This game is bad. It was bad when I was a kid, and going back to it on an emulator recently confirmed that time has not softened it even slightly. Some games you revisit and think, okay, I was too young to appreciate it, or I was too hard on it. Bart vs. The Space Mutants is not one of those games. It’s exactly as bad as I remembered, possibly worse.

Here’s the thing about being a kid in the early 90s though. You didn’t get new games all the time. A new game was a birthday or Christmas present, maybe a rental on a good weekend if you were lucky, or a random gift for good grades or because it was on sale in the bargain bin at Sears. So when you had a game, even a bad one, you played it. You played it because it was what you had. You sat there, controller in hand, getting beaten down by a game that had no right to be as difficult as it was, and you kept going back because what else were you going to do.

That was me and Bart vs. The Space Mutants for a solid chunk of a year plus. I hated it. I always hated it. But I kept trying.

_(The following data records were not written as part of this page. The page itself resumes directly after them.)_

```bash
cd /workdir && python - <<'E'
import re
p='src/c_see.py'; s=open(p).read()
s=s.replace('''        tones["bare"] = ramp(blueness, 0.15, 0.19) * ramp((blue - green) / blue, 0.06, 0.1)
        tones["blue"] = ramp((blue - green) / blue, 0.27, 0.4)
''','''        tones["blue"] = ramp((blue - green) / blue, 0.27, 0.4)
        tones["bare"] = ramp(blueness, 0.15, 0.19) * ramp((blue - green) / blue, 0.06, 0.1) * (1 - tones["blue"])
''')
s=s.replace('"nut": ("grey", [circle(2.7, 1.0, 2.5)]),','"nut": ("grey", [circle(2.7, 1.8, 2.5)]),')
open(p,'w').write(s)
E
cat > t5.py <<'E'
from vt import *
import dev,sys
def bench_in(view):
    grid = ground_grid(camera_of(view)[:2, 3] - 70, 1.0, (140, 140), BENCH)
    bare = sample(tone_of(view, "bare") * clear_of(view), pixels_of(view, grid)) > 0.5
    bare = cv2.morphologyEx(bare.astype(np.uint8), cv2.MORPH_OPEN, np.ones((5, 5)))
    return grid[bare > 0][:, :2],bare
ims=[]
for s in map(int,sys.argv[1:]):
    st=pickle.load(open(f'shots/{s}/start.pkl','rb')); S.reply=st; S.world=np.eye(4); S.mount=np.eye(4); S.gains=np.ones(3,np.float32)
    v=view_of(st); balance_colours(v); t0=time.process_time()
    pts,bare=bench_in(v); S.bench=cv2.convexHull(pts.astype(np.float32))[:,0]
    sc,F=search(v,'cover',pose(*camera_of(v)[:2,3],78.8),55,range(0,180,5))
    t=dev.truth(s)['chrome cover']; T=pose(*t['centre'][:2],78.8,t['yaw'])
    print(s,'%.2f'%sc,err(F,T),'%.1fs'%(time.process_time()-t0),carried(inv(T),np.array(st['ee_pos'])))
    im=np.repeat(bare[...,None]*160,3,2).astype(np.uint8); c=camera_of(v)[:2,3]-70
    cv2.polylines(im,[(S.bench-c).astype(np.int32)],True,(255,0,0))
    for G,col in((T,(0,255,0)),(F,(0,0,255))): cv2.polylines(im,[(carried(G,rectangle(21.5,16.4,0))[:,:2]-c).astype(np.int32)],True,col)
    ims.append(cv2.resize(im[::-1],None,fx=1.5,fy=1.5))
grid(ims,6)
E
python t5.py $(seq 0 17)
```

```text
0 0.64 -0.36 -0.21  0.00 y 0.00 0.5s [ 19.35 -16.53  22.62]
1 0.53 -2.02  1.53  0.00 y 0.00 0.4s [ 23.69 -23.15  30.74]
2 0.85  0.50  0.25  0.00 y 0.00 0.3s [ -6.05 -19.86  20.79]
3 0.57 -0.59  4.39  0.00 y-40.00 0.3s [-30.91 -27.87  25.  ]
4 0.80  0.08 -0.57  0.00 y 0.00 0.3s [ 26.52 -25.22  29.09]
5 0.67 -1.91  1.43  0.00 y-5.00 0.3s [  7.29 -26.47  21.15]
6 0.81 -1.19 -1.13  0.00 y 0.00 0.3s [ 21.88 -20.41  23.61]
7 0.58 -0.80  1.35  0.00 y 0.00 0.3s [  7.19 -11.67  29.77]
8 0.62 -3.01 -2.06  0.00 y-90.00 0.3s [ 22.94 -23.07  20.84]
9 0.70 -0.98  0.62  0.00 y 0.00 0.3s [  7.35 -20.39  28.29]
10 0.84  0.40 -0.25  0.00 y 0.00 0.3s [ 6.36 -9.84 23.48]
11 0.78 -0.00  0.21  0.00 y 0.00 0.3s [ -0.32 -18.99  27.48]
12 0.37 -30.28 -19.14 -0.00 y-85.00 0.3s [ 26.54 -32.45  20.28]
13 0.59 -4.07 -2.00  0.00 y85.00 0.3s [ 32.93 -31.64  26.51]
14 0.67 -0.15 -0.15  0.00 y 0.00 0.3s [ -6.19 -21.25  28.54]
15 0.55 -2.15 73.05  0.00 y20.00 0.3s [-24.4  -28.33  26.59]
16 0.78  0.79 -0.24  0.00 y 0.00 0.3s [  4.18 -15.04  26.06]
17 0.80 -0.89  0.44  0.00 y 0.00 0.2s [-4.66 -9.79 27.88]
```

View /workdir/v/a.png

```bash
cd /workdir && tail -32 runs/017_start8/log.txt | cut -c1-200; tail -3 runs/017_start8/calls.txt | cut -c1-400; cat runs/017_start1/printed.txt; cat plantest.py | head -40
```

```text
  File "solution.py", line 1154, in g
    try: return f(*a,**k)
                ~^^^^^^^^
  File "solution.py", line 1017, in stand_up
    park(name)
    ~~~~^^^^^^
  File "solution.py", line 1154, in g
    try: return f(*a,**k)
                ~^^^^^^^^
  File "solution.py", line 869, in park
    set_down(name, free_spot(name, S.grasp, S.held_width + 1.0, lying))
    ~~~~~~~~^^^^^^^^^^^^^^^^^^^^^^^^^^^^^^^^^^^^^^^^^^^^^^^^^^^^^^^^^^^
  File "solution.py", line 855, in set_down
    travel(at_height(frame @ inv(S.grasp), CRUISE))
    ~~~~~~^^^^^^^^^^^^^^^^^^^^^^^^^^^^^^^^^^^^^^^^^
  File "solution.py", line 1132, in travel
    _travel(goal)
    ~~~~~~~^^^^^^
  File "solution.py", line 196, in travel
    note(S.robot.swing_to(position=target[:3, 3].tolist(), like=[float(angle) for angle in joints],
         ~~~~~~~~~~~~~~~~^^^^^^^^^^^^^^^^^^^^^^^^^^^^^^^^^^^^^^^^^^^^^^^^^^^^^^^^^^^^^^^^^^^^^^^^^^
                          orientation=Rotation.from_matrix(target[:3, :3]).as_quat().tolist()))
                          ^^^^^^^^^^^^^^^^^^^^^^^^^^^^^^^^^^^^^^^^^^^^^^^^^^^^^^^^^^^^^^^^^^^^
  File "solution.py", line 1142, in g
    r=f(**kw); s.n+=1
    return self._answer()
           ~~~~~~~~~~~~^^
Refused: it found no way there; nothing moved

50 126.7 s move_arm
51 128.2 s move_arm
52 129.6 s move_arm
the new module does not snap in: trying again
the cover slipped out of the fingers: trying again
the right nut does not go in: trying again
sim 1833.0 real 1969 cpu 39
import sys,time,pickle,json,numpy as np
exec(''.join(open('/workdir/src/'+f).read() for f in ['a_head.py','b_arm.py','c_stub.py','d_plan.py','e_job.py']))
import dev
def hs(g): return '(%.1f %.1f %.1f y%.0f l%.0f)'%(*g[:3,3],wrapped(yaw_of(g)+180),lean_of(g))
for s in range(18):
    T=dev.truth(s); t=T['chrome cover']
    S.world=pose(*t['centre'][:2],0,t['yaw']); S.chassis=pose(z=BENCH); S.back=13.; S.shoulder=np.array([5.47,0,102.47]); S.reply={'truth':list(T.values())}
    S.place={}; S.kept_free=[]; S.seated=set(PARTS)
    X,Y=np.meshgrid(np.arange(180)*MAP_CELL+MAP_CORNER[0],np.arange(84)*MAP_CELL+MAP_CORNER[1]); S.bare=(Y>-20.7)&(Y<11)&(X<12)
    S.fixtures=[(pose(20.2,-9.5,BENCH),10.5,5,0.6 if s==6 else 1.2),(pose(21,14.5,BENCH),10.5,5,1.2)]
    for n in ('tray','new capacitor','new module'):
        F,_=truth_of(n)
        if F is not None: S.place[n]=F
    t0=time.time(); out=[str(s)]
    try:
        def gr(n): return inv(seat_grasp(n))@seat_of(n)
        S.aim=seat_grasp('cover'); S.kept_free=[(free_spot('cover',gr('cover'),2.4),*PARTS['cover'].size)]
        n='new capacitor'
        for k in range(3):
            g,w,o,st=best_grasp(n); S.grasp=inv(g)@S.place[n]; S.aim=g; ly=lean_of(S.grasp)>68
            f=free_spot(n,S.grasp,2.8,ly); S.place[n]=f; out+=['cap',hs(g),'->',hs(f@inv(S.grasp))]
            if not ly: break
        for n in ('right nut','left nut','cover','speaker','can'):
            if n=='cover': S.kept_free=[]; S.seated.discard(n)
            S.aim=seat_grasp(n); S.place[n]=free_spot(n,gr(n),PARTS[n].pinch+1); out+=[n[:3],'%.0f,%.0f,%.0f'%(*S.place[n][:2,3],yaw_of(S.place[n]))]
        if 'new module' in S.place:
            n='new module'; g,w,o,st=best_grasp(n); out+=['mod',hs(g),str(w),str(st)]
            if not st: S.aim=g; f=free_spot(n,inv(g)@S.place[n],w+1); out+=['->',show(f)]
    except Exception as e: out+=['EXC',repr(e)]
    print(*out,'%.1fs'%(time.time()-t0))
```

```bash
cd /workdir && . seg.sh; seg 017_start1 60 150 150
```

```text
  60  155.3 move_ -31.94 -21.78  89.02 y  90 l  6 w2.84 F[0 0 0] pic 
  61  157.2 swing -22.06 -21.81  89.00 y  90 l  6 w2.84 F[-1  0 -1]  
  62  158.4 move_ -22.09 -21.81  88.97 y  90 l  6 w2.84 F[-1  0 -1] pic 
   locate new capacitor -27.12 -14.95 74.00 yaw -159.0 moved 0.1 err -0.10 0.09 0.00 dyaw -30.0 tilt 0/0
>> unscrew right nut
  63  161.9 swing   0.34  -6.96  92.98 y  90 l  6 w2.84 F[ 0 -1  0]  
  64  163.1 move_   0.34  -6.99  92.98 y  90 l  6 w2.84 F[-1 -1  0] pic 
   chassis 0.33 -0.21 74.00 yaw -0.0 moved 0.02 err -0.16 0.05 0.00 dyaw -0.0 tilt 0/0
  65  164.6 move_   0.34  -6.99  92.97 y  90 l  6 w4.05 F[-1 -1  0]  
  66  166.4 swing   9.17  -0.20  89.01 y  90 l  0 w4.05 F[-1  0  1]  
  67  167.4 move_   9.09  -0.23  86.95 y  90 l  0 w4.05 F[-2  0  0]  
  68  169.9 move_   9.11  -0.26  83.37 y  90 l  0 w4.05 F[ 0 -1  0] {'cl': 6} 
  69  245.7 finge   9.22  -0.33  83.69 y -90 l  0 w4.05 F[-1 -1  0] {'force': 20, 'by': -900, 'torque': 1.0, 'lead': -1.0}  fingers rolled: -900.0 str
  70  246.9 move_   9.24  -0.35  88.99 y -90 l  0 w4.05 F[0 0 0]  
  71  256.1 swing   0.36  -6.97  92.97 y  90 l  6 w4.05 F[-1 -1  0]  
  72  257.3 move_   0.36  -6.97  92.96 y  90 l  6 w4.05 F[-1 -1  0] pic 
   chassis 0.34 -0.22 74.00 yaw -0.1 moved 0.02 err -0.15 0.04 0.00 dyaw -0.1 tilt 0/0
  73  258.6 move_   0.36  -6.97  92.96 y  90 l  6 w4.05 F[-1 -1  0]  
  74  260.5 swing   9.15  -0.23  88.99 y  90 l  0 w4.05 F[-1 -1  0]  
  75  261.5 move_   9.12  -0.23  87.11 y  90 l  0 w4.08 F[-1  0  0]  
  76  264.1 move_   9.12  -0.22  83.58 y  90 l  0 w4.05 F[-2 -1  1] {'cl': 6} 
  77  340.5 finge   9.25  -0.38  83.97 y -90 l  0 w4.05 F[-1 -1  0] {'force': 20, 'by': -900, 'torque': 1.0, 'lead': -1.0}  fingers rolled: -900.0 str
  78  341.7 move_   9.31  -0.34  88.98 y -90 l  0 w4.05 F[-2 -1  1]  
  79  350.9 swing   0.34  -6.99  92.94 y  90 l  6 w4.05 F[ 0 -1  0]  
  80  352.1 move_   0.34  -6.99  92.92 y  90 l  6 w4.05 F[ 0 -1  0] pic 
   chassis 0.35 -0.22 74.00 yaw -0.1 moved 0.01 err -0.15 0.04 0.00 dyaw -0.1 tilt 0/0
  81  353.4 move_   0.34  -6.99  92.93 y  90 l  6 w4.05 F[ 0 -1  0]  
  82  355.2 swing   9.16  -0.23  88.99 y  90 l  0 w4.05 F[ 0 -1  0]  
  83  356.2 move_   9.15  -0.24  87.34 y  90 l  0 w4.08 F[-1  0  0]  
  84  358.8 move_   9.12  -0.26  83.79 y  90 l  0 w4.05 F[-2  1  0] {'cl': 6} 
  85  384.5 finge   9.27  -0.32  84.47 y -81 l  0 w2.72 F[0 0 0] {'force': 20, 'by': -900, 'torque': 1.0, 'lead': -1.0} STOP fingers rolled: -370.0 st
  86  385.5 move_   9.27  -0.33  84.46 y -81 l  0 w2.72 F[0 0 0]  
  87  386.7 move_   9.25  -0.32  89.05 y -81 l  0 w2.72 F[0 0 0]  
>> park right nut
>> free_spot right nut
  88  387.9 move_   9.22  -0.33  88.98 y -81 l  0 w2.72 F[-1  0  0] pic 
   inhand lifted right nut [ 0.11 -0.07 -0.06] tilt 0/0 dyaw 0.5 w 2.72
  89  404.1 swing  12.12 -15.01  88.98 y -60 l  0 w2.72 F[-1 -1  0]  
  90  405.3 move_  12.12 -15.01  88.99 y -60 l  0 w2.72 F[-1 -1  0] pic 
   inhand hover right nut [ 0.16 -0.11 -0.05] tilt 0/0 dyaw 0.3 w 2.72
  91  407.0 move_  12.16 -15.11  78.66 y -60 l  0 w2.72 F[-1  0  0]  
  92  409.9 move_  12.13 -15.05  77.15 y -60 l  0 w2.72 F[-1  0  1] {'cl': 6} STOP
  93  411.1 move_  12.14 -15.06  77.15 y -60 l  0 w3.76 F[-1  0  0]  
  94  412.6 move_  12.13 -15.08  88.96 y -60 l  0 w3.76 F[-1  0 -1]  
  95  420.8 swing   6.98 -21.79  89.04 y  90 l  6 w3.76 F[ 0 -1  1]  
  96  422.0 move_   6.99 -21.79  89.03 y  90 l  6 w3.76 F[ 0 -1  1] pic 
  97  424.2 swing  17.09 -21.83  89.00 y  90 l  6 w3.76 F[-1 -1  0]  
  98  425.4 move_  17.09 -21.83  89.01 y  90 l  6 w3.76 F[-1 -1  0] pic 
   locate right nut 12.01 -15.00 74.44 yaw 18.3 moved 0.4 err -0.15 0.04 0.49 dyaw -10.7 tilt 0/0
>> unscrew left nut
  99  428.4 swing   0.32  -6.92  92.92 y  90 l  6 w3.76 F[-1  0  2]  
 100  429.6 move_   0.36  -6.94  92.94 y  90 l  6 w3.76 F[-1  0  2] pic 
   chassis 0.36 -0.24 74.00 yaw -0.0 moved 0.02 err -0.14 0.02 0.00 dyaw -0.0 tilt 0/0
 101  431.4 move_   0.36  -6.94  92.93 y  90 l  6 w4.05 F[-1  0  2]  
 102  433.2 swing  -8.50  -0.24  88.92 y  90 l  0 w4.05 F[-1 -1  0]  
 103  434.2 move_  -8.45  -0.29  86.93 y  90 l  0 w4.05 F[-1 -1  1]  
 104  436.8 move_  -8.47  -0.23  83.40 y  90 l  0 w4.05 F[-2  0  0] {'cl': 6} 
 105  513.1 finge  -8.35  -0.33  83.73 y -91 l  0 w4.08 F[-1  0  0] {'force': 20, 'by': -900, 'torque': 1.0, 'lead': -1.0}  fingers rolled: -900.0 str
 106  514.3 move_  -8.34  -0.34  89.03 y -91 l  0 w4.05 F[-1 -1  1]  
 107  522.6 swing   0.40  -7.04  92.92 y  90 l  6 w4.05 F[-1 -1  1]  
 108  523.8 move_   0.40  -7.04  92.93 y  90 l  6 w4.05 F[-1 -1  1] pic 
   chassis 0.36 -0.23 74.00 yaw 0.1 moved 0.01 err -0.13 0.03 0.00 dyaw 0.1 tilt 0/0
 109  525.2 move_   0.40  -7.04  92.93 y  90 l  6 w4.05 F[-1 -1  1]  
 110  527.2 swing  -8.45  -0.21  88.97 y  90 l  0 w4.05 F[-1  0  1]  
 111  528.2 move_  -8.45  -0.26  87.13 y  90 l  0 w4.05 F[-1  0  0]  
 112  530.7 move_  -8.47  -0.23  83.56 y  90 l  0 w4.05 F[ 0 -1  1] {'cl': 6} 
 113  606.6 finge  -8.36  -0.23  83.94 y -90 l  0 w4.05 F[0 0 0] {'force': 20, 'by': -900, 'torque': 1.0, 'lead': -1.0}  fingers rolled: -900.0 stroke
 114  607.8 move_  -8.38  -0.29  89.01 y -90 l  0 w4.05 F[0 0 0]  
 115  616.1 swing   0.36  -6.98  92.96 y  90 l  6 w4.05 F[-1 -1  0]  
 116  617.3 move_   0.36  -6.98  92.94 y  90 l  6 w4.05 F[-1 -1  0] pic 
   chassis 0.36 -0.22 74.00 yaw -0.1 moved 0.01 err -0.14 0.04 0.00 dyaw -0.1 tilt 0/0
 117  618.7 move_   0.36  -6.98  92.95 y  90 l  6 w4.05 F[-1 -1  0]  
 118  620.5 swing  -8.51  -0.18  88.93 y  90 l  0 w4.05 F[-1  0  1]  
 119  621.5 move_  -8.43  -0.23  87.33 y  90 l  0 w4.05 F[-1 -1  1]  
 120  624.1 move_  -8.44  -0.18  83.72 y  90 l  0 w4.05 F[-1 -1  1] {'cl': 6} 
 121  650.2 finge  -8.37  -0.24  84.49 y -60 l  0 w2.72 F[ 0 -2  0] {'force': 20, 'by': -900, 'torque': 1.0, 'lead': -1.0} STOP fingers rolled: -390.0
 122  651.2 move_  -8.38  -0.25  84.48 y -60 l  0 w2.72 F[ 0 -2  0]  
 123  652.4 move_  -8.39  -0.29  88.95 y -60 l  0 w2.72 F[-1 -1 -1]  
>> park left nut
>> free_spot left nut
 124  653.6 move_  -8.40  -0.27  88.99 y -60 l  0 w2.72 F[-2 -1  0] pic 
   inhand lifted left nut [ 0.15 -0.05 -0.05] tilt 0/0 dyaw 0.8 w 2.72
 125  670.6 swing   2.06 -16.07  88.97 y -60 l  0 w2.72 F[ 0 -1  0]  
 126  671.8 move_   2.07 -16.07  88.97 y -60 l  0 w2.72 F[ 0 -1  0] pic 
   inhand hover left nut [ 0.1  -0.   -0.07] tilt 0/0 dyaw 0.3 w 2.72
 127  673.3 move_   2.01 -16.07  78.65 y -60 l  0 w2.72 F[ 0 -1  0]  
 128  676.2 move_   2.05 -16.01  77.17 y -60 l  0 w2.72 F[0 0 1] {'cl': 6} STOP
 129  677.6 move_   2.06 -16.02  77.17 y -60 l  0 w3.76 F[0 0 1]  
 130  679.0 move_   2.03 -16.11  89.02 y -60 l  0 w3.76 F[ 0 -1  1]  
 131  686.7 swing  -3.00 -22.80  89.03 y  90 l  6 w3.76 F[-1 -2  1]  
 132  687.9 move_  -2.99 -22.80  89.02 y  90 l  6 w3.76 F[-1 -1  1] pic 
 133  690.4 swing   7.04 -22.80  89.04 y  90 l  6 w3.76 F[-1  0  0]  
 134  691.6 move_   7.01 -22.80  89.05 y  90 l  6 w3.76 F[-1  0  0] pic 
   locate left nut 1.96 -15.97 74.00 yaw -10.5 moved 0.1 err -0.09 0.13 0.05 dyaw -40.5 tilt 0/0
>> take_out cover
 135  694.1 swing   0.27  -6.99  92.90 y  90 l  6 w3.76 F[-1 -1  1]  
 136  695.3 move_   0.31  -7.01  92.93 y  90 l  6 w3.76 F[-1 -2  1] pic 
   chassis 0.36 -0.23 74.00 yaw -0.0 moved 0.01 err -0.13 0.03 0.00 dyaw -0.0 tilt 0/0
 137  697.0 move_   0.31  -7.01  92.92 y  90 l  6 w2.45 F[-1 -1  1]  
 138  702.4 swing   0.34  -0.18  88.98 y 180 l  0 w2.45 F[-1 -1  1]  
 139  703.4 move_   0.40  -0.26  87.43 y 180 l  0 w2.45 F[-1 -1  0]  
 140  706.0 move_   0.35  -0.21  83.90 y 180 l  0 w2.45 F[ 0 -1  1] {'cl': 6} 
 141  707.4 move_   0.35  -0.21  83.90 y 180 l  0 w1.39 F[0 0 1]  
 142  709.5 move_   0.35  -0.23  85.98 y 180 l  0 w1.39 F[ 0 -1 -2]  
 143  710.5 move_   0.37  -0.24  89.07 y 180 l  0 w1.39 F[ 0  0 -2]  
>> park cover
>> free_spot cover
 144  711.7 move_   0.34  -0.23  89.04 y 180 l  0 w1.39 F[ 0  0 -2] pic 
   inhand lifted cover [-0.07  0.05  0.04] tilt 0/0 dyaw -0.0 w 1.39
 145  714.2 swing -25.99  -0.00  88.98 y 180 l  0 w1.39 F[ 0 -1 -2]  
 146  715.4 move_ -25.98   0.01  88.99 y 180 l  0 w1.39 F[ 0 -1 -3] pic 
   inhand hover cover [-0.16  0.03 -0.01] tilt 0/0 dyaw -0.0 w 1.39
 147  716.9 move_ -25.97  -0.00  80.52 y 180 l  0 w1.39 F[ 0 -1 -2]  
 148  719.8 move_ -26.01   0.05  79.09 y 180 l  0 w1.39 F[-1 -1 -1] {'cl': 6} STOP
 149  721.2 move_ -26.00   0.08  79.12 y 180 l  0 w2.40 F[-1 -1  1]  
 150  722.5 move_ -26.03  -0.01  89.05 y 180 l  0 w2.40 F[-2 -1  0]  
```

The premise is actually fine on paper. Space mutants are planning to take over the world, and Bart Simpson is the only one who can see them through his X-ray glasses. The aliens need to collect purple objects to power their weapon, so your job in the first level is to spray paint or otherwise obscure everything purple in Springfield before they can grab it. Each level has a different collection objective and a timer counting down while you scramble around trying to figure out what you’re supposed to be doing. It’s a reasonably creative concept for a licensed game in 1992.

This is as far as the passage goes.